The only option I had left was my pistol. My right hand was so used to the exact position of that .45 that even frozen solid, my palm would go to it. I needed to do something fast, because I didn’t think we were moving any longer, and I kept flashing in my mind on the bed I’d slept in as a kid. It was like my bed was right in front of me and all I needed to do was to…
My palm found the grips and my right finger slid into the trigger housing. I struggled the Colt out of my holster and attempted to fire it off to the side. My goddamn finger refused that one silly, half-assed move. I think I screamed again and at that time I must have exerted enough pressure with my trigger finger. The Colt fired. I did it again—fired—and then waited. I fired twice, quickly. That left me with two live rounds. There was no way in the world I’d be able to remove a cartridge from my gunbelt and get it into the .45’s cylinder.
I pointed the barrel upward and jerked the trigger twice.
This is it. I can go to my bed now.
Something large bumped in to my horse. Then there was a voice: “You stupid bastid! What the hell are you doing out here? Jesus, waddan idjit.”
Chapter Six
I could feel someone doing something to the front of my saddle, but I couldn’t see the person or what he was doing. I wasn’t at all sure whether my eyes were open or shut and frosted closed, but I suspected the latter.
A cup of booze magically began prodding at my mouth, pushing through the accumulated ice and frozen nose-drippings. I drank it down, whoever it was slowly lifting the cup so that I didn’t lose a drop, and so that I wouldn’t have to tilt my head back.
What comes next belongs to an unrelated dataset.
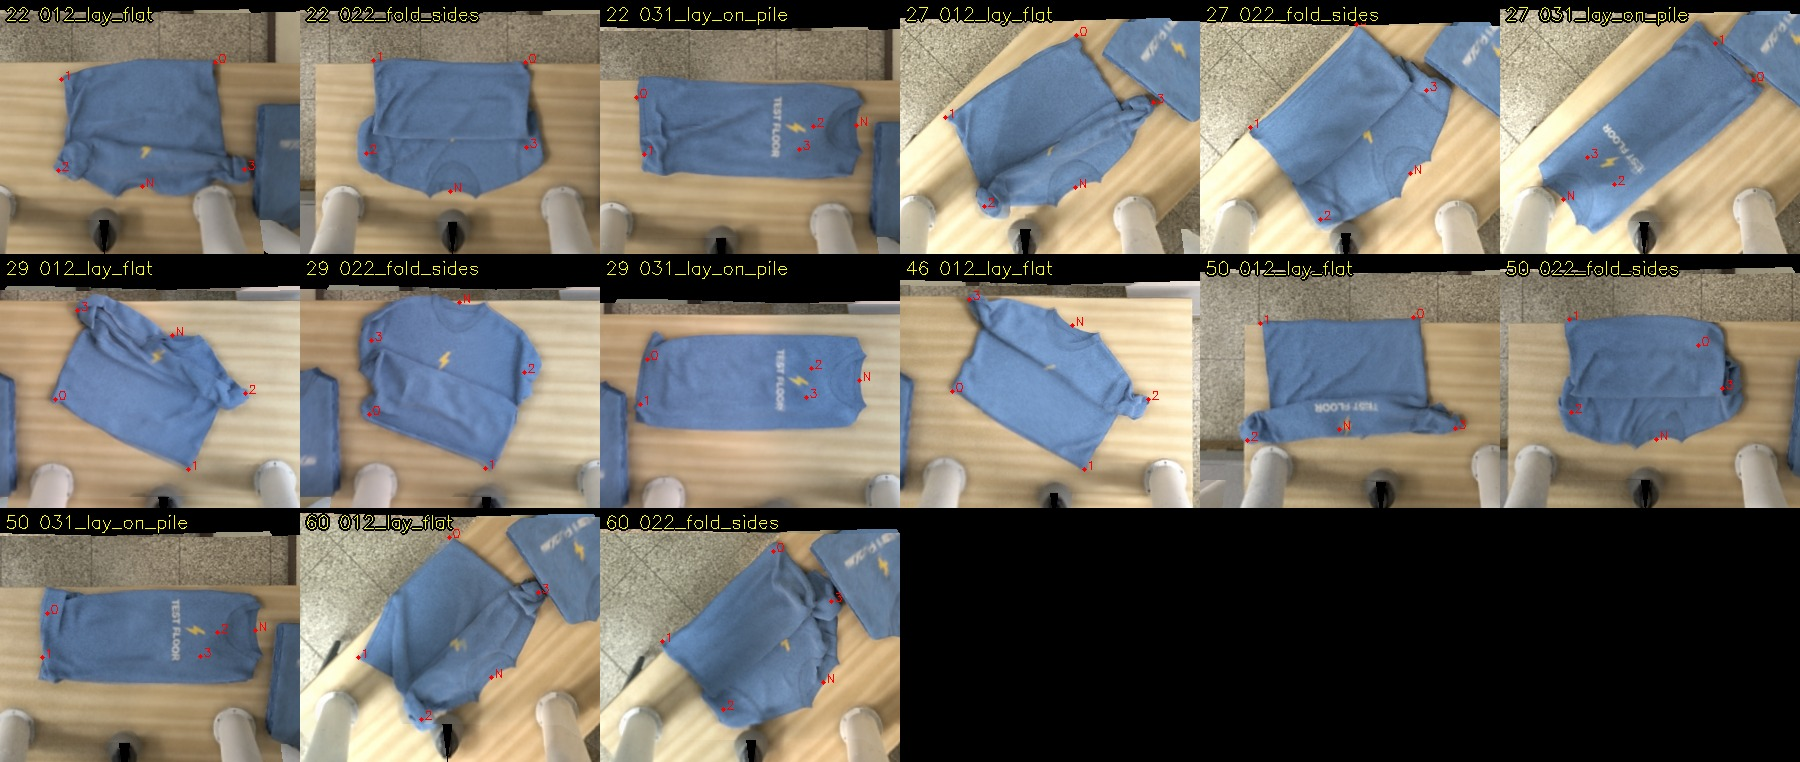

After that, it seemed like a long time passed with nothing happening except the train going by, the cold, and the total whiteness of everything.
My horse began to move. I reached for the reins but couldn’t find them with my numbed hands.
Had the voice shouting in my ear been a dream? Had the whiskey been a dream? I didn’t think so; I could still taste the liquor. But was that sensation of taste a dream, as well? I felt like my horse was walking, but I couldn’t be real sure. Riding is done with the butt and the legs, and mine were numb—as if they were frozen solid.
Whatever was happening went on forever. Something was wrapped around me, but it accomplished nothing. The miniscule glow from the alcohol was long gone—if it’d existed at all.
I fought my way to consciousness and found nothing but pain. A million tiny fire arrows had been shot into my body, each inflicting its own private pain. I thought that I may be on fire, but opened my eyes and saw that I wasn’t.
I took me several moments to figure out where I was. Everything shimmered in my vision—nothing was clear. There were two faces looking down at me. One, I think, was Don. The other I didn’t recognize. A hand lifted my head and a cup of broth that was maybe half bourbon was held to my lips. I drank it all, and within moments, I was again asleep.
When I woke up the next time, the faces were gone and so was most of the shimmering in my vision. The fire arrows had turned to blunt pins, but they were bearable. I looked around. I was on the floor of the office very close to the stove, covered with a robe or blanket of some sort. I think I was nude. Heat poured from the stove like water through a breached dam, and I reveled in it, my body sucked it up like desert sand sucks rain.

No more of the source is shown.